What about pictures?

In my recent project, users were managed by a symfony 1 application and
pictures were stored inside its /web/uploads/users/avatar folder. I wanted to have some fake pictures in the list of users written with Symfony2, but I wrote the fixtures inside Symfony2 and I could not add the fake fixtures inside the upload folder as it was not versioned (hopefully…). Then the only solution that I found was to copy the files once the fixtures were loaded, but how?

Once again, they are written in PHP files, thus I can find these files and copy them where I want!

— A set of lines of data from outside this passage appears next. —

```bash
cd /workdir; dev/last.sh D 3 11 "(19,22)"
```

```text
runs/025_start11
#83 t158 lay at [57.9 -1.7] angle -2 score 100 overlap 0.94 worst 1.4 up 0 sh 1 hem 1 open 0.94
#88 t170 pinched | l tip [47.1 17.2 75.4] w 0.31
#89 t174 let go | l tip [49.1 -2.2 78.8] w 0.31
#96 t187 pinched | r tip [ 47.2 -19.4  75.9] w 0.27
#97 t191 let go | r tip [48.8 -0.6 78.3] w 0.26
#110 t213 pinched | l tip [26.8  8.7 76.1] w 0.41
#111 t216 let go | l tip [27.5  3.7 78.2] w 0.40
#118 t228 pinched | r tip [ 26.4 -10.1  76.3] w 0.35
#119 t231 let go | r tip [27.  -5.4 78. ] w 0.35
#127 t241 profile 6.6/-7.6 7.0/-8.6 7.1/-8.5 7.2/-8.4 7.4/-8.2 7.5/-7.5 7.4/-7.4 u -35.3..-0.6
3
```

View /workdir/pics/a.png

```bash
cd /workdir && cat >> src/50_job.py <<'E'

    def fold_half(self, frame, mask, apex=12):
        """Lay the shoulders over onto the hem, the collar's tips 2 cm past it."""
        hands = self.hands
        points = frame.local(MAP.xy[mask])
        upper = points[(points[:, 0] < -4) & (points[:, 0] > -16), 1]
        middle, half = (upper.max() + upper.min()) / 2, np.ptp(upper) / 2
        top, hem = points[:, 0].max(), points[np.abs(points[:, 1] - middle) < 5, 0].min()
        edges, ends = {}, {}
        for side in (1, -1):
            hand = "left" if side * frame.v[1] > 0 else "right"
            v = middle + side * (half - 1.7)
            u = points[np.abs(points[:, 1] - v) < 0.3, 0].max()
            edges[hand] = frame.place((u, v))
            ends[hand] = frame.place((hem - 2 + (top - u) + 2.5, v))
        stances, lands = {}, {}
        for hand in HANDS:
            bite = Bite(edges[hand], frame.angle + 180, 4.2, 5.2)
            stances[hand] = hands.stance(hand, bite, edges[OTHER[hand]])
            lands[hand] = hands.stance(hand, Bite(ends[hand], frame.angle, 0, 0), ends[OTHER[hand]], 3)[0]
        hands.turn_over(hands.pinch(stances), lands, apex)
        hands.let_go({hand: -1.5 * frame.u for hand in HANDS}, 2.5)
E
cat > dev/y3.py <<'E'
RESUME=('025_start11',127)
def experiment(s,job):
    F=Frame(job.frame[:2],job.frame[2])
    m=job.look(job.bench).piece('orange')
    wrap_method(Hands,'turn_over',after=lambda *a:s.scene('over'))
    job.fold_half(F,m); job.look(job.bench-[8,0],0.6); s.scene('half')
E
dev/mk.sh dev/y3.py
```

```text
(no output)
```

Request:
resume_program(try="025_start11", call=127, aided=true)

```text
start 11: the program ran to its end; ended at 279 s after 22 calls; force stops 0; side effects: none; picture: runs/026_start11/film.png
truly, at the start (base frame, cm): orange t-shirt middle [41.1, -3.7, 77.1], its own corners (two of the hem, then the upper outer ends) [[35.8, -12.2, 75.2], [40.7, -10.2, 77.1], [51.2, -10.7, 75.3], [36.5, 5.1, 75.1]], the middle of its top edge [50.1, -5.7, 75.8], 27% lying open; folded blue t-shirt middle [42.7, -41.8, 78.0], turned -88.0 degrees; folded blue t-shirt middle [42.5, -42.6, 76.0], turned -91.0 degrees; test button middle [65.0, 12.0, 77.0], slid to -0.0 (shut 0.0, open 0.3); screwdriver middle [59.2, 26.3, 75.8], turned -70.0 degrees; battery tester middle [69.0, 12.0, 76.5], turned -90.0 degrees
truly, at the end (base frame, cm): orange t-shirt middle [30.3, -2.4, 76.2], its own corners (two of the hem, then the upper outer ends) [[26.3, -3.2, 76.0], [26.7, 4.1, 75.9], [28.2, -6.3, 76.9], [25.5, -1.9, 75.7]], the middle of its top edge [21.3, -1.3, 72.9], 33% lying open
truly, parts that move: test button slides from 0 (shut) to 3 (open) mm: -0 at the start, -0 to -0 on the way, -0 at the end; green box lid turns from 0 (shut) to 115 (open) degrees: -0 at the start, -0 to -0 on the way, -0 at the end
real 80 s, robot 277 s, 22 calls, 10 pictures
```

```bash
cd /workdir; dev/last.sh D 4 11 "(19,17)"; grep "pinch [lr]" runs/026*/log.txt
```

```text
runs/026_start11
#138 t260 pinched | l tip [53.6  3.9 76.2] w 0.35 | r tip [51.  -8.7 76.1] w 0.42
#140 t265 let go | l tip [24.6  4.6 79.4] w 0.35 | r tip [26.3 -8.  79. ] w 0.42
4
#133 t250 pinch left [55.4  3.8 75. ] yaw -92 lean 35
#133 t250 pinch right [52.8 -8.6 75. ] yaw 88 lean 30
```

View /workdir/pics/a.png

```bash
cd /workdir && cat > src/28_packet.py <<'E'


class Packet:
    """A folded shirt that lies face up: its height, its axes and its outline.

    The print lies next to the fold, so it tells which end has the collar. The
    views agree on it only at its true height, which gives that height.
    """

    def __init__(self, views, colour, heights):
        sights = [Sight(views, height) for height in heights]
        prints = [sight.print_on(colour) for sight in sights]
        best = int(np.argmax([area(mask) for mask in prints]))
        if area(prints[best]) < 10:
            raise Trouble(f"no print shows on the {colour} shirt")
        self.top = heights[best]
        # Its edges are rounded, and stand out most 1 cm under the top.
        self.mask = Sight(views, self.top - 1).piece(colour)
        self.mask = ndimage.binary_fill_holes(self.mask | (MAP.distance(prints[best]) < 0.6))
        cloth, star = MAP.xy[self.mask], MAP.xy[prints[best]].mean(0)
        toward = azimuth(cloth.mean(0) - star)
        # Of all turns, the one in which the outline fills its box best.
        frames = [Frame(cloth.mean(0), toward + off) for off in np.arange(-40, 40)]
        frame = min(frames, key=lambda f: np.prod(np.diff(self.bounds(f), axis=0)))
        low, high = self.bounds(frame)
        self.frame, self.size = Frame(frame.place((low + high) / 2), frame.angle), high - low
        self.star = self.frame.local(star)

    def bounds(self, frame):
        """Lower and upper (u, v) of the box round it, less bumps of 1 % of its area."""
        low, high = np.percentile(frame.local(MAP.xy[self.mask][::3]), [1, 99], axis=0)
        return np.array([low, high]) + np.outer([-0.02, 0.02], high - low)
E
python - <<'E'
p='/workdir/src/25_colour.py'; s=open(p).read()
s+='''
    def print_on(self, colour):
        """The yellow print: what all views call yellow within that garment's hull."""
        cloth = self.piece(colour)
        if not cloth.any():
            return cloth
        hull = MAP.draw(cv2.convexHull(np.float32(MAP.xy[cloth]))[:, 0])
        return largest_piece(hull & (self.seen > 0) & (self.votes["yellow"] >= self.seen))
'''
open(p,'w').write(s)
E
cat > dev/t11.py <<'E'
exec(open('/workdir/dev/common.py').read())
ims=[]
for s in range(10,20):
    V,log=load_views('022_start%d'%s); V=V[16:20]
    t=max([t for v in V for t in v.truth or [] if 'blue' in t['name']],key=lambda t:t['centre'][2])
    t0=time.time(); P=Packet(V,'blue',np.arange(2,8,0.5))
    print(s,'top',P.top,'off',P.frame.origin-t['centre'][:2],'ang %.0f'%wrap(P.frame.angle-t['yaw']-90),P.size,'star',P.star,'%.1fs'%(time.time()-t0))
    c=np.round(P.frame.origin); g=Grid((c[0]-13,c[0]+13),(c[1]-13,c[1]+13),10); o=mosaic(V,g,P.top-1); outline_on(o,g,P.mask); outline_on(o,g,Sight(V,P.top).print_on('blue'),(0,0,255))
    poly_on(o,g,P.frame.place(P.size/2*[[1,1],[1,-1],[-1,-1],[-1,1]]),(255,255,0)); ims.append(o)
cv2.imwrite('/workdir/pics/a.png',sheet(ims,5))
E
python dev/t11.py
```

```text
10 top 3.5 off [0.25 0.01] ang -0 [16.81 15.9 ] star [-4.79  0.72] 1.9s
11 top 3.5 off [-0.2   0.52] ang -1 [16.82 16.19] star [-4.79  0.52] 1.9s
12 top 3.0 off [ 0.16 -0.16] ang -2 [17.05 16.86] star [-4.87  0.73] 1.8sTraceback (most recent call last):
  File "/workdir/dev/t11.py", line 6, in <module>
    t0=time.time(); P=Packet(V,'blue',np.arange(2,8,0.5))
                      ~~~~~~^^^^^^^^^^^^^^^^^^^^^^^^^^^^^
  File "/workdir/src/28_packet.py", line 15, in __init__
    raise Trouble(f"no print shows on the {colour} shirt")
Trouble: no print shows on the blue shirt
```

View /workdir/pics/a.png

Furthermore, implementing the ContainerAwareInterface I can access the Symfony2 container.

class LoadUserData implements FixturesInterface, ContainerAwareInterface
{
    public function load(ObjectManager $manager)
    {
        // ... lot of stuff done before

        // Copy images into the legacy application
        $fs = $this->container->get('filesystem');
        $legacyPath = $this->container->getParameter('legacy_path').'/web/uploads';
        $basePath = __DIR__.'/../Files';

        $finder = \Symfony\Component\Finder\Finder::create()
            ->files()
            ->in($basePath)
            ->ignoreDotFiles(true)
            ->ignoreVCS(true)
        ;

        foreach ($finder as $file) {
            if ($file->isFile()) {
                $newFile = str_replace($basePath, $legacyPath, $file->getPathname());
                $fs->copy($file->getPathname(), $newFile);
            }
        }
    }
}

With this solution every time I run the php app/console doctrine:fixtures:load command I have new users with their own pictures and the right sfGuardUserGroup associated. Adding the —append option to the command you can keep existing data loaded from the snapshot of your production server!

To conclude, if you don’t use fixtures in your project, then you should. It is the easiest way to test your development and getting feedback about what your are doing. Also, you should take as much care of your fixtures code as your production code or testing code because you will have to maintain them and may need to reuse them from one test case to another.